Around 280 BCE, Aristarchus of Samos offers the first definite discussion of the possibility of a heliocentric cosmos, and uses the size of the Earth's shadow on the Moon to estimate the Moon's orbital radius at 60 Earth radii, and its physical radius as one-third that of the Earth. He made an inaccurate attempt to measure the distance to the Sun, but sufficient to assert that the Sun is bigger than Earth and it is further away than the Moon.
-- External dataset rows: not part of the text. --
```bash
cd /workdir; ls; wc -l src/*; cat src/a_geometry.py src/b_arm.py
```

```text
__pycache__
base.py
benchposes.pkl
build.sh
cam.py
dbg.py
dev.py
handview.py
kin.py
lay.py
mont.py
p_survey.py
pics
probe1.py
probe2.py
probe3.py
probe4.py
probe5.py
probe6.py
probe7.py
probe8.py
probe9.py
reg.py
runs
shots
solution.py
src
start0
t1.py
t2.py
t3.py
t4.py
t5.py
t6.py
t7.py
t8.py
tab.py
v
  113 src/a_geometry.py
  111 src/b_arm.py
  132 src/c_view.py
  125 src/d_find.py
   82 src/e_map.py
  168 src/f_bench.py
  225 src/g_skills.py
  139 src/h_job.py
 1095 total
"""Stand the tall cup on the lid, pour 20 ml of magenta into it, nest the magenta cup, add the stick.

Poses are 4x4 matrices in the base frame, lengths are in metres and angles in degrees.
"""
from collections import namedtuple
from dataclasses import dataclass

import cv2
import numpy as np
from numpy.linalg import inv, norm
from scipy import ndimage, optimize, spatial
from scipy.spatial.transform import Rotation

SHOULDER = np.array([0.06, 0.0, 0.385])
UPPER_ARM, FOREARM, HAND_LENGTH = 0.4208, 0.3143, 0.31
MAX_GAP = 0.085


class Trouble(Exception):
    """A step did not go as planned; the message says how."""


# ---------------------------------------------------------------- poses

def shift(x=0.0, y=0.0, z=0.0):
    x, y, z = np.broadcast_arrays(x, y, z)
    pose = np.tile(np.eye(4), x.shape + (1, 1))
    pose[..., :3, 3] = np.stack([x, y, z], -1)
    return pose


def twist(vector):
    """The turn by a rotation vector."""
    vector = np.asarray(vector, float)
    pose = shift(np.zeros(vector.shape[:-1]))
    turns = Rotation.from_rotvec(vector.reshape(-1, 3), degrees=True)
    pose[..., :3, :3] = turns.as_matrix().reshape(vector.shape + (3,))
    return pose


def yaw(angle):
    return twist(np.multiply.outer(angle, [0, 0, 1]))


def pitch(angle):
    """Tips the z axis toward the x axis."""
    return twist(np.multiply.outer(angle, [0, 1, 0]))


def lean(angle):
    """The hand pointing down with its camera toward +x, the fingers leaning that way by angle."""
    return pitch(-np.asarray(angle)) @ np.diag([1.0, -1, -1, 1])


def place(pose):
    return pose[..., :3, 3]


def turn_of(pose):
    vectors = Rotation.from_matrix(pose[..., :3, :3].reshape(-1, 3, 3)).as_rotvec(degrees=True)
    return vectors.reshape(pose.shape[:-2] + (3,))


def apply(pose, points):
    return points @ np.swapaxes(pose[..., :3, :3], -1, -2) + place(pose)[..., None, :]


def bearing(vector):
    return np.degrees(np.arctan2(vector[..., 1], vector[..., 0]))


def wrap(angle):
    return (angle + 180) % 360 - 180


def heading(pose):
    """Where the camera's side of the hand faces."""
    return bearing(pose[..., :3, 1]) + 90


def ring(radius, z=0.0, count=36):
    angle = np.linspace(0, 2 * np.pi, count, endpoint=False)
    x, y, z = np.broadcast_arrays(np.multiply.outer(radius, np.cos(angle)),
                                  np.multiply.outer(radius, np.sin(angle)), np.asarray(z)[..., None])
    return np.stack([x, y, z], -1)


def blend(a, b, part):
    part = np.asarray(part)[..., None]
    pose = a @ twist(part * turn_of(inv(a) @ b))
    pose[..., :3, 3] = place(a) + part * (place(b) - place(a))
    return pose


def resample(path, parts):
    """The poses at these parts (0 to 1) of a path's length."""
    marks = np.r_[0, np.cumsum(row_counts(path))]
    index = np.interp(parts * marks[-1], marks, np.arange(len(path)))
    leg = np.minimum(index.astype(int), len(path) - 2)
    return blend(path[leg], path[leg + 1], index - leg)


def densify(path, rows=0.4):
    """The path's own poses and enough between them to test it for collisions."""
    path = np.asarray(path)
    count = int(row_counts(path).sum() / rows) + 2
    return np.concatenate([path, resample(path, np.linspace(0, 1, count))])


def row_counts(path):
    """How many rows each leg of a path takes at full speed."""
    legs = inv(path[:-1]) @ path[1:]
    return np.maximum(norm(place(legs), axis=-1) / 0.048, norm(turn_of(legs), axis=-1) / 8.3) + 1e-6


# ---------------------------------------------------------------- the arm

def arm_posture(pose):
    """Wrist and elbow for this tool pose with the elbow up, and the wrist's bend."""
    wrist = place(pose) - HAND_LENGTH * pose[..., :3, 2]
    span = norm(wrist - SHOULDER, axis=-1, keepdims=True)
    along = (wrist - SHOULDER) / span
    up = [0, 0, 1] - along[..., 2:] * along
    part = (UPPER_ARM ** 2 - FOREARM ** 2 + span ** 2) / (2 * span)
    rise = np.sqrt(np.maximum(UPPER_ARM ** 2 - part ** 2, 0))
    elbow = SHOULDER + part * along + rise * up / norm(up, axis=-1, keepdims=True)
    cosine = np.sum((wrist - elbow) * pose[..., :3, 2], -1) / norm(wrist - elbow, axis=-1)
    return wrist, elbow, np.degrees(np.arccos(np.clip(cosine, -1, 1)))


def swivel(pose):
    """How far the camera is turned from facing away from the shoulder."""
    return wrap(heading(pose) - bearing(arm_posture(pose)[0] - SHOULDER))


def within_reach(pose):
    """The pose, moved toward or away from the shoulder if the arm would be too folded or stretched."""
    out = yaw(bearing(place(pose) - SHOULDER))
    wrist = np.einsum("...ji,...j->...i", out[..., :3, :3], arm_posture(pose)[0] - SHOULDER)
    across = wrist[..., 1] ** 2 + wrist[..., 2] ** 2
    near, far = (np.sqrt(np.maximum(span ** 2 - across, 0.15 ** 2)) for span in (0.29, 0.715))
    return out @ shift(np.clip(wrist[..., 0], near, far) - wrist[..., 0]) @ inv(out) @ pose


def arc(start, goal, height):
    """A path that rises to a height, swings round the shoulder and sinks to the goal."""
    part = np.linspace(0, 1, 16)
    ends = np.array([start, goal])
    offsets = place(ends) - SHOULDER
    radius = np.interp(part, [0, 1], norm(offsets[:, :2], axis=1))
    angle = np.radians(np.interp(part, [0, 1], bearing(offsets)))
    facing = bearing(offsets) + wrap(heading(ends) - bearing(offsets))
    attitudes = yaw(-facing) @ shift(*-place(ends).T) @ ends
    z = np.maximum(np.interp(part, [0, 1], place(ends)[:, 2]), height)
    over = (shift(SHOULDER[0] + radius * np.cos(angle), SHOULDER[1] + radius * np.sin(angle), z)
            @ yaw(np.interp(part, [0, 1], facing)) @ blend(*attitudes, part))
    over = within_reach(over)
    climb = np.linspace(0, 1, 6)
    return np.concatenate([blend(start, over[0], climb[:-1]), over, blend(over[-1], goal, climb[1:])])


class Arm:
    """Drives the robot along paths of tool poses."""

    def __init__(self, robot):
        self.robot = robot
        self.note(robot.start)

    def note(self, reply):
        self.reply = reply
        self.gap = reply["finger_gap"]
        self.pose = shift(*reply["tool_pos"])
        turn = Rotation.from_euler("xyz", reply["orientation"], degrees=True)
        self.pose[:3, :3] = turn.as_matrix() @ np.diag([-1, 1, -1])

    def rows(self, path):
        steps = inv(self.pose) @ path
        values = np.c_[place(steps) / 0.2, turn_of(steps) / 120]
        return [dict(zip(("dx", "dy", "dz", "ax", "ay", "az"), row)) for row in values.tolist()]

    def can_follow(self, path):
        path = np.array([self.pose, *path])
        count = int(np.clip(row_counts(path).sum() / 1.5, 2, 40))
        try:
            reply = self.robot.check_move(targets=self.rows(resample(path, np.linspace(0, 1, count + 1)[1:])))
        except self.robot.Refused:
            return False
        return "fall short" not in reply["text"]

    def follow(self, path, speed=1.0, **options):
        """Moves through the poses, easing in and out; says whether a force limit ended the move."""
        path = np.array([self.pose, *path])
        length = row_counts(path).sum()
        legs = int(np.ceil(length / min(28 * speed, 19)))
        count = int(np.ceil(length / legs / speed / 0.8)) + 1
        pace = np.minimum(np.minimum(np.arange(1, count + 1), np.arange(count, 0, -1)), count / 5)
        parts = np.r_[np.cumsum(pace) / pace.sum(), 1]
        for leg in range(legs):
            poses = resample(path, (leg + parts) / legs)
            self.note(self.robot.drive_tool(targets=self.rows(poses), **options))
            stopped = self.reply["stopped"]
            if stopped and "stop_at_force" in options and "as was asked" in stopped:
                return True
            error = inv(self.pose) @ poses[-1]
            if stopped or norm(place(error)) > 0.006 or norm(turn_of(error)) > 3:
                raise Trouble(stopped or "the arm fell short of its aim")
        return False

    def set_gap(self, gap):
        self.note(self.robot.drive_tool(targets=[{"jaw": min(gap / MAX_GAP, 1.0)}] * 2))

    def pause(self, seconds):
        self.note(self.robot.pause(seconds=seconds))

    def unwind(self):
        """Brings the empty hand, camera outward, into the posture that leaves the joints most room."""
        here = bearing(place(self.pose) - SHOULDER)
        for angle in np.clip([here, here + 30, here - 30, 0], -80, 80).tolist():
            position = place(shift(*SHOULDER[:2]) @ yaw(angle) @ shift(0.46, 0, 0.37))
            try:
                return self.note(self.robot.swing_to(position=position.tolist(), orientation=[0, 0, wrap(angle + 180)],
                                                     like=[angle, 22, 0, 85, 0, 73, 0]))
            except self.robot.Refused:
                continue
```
So the minor body, the Earth, must orbit the major one, the Sun, and not the opposite.

Following the heliocentric ideas of Aristarcus (but not explicitly supporting them), around 250 BCE Archimedes in his work The Sand Reckoner computes the diameter of the universe centered around the Sun to be about 10^{14} stadia (in modern units, about 2 light years, 18.93×10^12 km, 11.76×10^12 mi).

In Archimedes' own words:

His [Aristarchus'] hypotheses are that the fixed stars and the Sun remain unmoved, that the Earth revolves about the Sun on the circumference of a circle, the Sun lying in the middle of the orbit, and that the sphere of fixed stars, situated about the same center as the Sun, is so great that the circle in which he supposes the Earth to revolve bears such a proportion to the distance of the fixed stars as the center of the sphere bears to its surface.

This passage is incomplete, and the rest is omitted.